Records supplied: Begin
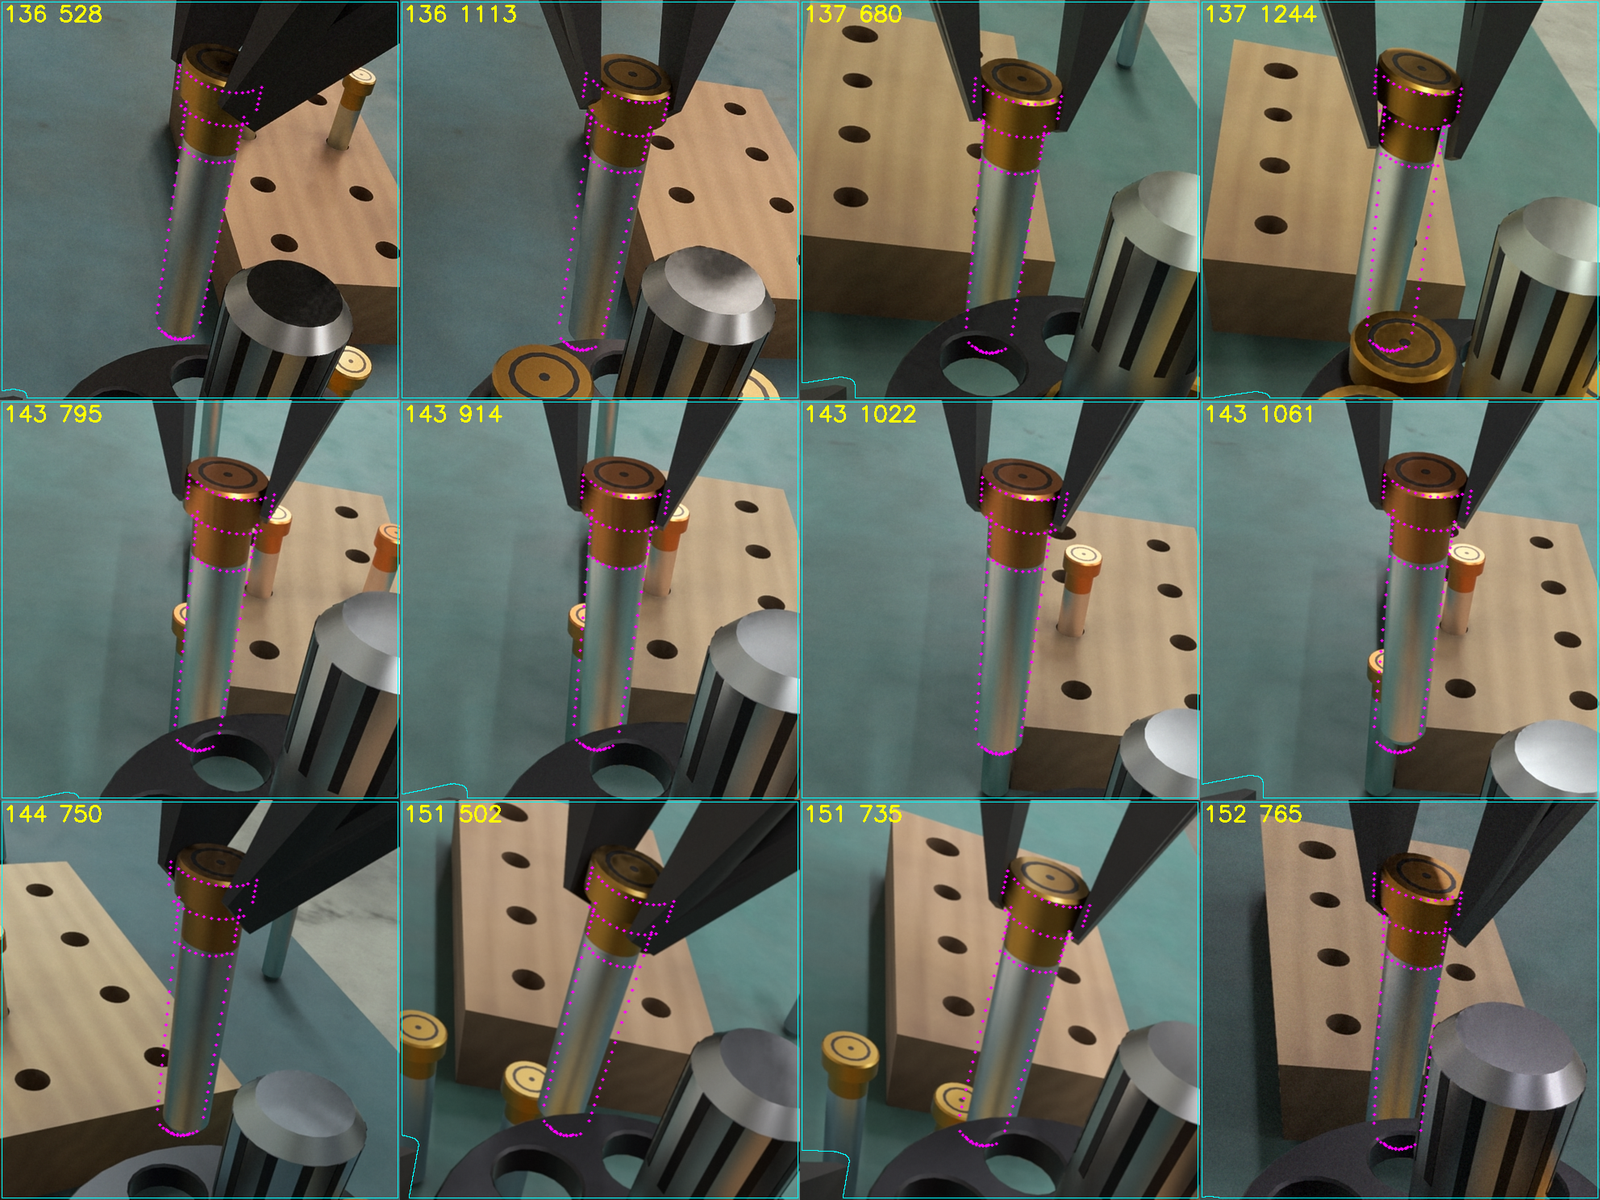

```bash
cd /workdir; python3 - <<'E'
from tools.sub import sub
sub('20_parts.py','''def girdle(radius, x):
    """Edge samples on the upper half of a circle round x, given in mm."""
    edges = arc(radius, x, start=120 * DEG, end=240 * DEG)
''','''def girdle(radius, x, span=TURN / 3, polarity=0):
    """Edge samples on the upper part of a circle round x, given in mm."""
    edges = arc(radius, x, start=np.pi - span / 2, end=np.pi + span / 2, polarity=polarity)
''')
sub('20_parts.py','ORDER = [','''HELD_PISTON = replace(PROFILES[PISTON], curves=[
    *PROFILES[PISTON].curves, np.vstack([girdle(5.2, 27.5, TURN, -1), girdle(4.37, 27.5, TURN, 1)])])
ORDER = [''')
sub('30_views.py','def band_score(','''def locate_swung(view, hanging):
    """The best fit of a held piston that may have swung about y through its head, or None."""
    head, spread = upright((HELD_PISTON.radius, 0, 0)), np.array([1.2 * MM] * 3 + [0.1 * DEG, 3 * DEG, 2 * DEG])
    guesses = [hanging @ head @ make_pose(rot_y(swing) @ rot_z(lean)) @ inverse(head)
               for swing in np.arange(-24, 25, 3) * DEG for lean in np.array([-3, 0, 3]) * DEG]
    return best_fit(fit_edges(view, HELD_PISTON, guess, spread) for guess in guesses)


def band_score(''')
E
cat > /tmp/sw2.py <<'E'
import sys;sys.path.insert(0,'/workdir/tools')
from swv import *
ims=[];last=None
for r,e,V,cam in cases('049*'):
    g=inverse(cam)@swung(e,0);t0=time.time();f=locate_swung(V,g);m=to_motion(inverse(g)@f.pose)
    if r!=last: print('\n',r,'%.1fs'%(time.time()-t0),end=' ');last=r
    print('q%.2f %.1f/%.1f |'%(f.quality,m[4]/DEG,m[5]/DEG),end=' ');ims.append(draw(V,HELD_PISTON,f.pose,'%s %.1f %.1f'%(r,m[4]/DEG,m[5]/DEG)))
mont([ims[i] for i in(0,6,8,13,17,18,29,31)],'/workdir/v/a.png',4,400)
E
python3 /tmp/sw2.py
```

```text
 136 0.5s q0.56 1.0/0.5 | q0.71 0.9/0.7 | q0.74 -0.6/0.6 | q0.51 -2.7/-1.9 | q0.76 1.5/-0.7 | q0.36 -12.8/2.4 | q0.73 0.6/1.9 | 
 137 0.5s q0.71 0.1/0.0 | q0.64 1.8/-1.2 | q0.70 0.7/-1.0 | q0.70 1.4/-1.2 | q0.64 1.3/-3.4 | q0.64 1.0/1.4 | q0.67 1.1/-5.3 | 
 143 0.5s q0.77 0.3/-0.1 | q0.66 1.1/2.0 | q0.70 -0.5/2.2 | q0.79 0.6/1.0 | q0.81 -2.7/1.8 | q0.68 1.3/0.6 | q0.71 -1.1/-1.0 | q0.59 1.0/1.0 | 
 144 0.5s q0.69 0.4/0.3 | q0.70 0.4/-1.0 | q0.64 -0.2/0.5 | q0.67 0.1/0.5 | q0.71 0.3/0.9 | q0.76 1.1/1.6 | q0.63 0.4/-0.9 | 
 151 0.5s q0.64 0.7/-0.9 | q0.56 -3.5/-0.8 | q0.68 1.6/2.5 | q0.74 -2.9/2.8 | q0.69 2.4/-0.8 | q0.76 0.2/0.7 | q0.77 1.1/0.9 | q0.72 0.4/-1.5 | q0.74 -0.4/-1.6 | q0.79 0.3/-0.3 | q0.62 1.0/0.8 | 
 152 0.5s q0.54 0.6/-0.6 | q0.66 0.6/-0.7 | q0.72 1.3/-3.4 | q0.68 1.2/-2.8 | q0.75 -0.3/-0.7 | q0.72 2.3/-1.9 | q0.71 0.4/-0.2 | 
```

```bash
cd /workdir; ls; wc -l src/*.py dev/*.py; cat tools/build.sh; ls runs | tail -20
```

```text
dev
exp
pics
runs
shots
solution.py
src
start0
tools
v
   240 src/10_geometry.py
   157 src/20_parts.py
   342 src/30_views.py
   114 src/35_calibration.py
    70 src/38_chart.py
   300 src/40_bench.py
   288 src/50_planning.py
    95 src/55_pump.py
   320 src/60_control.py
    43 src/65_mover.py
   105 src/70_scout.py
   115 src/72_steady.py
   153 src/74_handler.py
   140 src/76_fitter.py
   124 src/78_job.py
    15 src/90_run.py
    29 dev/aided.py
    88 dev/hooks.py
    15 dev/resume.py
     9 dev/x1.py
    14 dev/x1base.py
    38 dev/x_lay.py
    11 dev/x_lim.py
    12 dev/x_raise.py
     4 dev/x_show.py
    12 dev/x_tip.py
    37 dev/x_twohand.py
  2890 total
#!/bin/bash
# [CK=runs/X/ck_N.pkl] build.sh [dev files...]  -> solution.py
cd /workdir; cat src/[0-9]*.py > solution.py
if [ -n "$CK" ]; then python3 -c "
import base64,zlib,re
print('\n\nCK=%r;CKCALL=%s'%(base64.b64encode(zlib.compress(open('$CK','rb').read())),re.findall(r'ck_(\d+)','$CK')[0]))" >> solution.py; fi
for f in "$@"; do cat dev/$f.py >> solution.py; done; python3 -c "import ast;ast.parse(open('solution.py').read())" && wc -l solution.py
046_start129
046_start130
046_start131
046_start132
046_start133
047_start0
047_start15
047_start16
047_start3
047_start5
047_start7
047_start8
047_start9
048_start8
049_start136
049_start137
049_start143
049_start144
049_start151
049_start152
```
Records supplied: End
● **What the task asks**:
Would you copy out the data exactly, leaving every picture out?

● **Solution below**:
```bash
cd /workdir; python3 - <<'E'
from tools.sub import sub
sub('20_parts.py','''def girdle(radius, x):
    """Edge samples on the upper half of a circle round x, given in mm."""
    edges = arc(radius, x, start=120 * DEG, end=240 * DEG)
''','''def girdle(radius, x, span=TURN / 3, polarity=0):
    """Edge samples on the upper part of a circle round x, given in mm."""
    edges = arc(radius, x, start=np.pi - span / 2, end=np.pi + span / 2, polarity=polarity)
''')
sub('20_parts.py','ORDER = [','''HELD_PISTON = replace(PROFILES[PISTON], curves=[
    *PROFILES[PISTON].curves, np.vstack([girdle(5.2, 27.5, TURN, -1), girdle(4.37, 27.5, TURN, 1)])])
ORDER = [''')
sub('30_views.py','def band_score(','''def locate_swung(view, hanging):
    """The best fit of a held piston that may have swung about y through its head, or None."""
    head, spread = upright((HELD_PISTON.radius, 0, 0)), np.array([1.2 * MM] * 3 + [0.1 * DEG, 3 * DEG, 2 * DEG])
    guesses = [hanging @ head @ make_pose(rot_y(swing) @ rot_z(lean)) @ inverse(head)
               for swing in np.arange(-24, 25, 3) * DEG for lean in np.array([-3, 0, 3]) * DEG]
    return best_fit(fit_edges(view, HELD_PISTON, guess, spread) for guess in guesses)


def band_score(''')
E
cat > /tmp/sw2.py <<'E'
import sys;sys.path.insert(0,'/workdir/tools')
from swv import *
ims=[];last=None
for r,e,V,cam in cases('049*'):
    g=inverse(cam)@swung(e,0);t0=time.time();f=locate_swung(V,g);m=to_motion(inverse(g)@f.pose)
    if r!=last: print('\n',r,'%.1fs'%(time.time()-t0),end=' ');last=r
    print('q%.2f %.1f/%.1f |'%(f.quality,m[4]/DEG,m[5]/DEG),end=' ');ims.append(draw(V,HELD_PISTON,f.pose,'%s %.1f %.1f'%(r,m[4]/DEG,m[5]/DEG)))
mont([ims[i] for i in(0,6,8,13,17,18,29,31)],'/workdir/v/a.png',4,400)
E
python3 /tmp/sw2.py
```

```text
 136 0.5s q0.56 1.0/0.5 | q0.71 0.9/0.7 | q0.74 -0.6/0.6 | q0.51 -2.7/-1.9 | q0.76 1.5/-0.7 | q0.36 -12.8/2.4 | q0.73 0.6/1.9 | 
 137 0.5s q0.71 0.1/0.0 | q0.64 1.8/-1.2 | q0.70 0.7/-1.0 | q0.70 1.4/-1.2 | q0.64 1.3/-3.4 | q0.64 1.0/1.4 | q0.67 1.1/-5.3 | 
 143 0.5s q0.77 0.3/-0.1 | q0.66 1.1/2.0 | q0.70 -0.5/2.2 | q0.79 0.6/1.0 | q0.81 -2.7/1.8 | q0.68 1.3/0.6 | q0.71 -1.1/-1.0 | q0.59 1.0/1.0 | 
 144 0.5s q0.69 0.4/0.3 | q0.70 0.4/-1.0 | q0.64 -0.2/0.5 | q0.67 0.1/0.5 | q0.71 0.3/0.9 | q0.76 1.1/1.6 | q0.63 0.4/-0.9 | 
 151 0.5s q0.64 0.7/-0.9 | q0.56 -3.5/-0.8 | q0.68 1.6/2.5 | q0.74 -2.9/2.8 | q0.69 2.4/-0.8 | q0.76 0.2/0.7 | q0.77 1.1/0.9 | q0.72 0.4/-1.5 | q0.74 -0.4/-1.6 | q0.79 0.3/-0.3 | q0.62 1.0/0.8 | 
 152 0.5s q0.54 0.6/-0.6 | q0.66 0.6/-0.7 | q0.72 1.3/-3.4 | q0.68 1.2/-2.8 | q0.75 -0.3/-0.7 | q0.72 2.3/-1.9 | q0.71 0.4/-0.2 | 
```

```bash
cd /workdir; ls; wc -l src/*.py dev/*.py; cat tools/build.sh; ls runs | tail -20
```

```text
dev
exp
pics
runs
shots
solution.py
src
start0
tools
v
   240 src/10_geometry.py
   157 src/20_parts.py
   342 src/30_views.py
   114 src/35_calibration.py
    70 src/38_chart.py
   300 src/40_bench.py
   288 src/50_planning.py
    95 src/55_pump.py
   320 src/60_control.py
    43 src/65_mover.py
   105 src/70_scout.py
   115 src/72_steady.py
   153 src/74_handler.py
   140 src/76_fitter.py
   124 src/78_job.py
    15 src/90_run.py
    29 dev/aided.py
    88 dev/hooks.py
    15 dev/resume.py
     9 dev/x1.py
    14 dev/x1base.py
    38 dev/x_lay.py
    11 dev/x_lim.py
    12 dev/x_raise.py
     4 dev/x_show.py
    12 dev/x_tip.py
    37 dev/x_twohand.py
  2890 total
#!/bin/bash
# [CK=runs/X/ck_N.pkl] build.sh [dev files...]  -> solution.py
cd /workdir; cat src/[0-9]*.py > solution.py
if [ -n "$CK" ]; then python3 -c "
import base64,zlib,re
print('\n\nCK=%r;CKCALL=%s'%(base64.b64encode(zlib.compress(open('$CK','rb').read())),re.findall(r'ck_(\d+)','$CK')[0]))" >> solution.py; fi
for f in "$@"; do cat dev/$f.py >> solution.py; done; python3 -c "import ast;ast.parse(open('solution.py').read())" && wc -l solution.py
046_start129
046_start130
046_start131
046_start132
046_start133
047_start0
047_start15
047_start16
047_start3
047_start5
047_start7
047_start8
047_start9
048_start8
049_start136
049_start137
049_start143
049_start144
049_start151
049_start152
```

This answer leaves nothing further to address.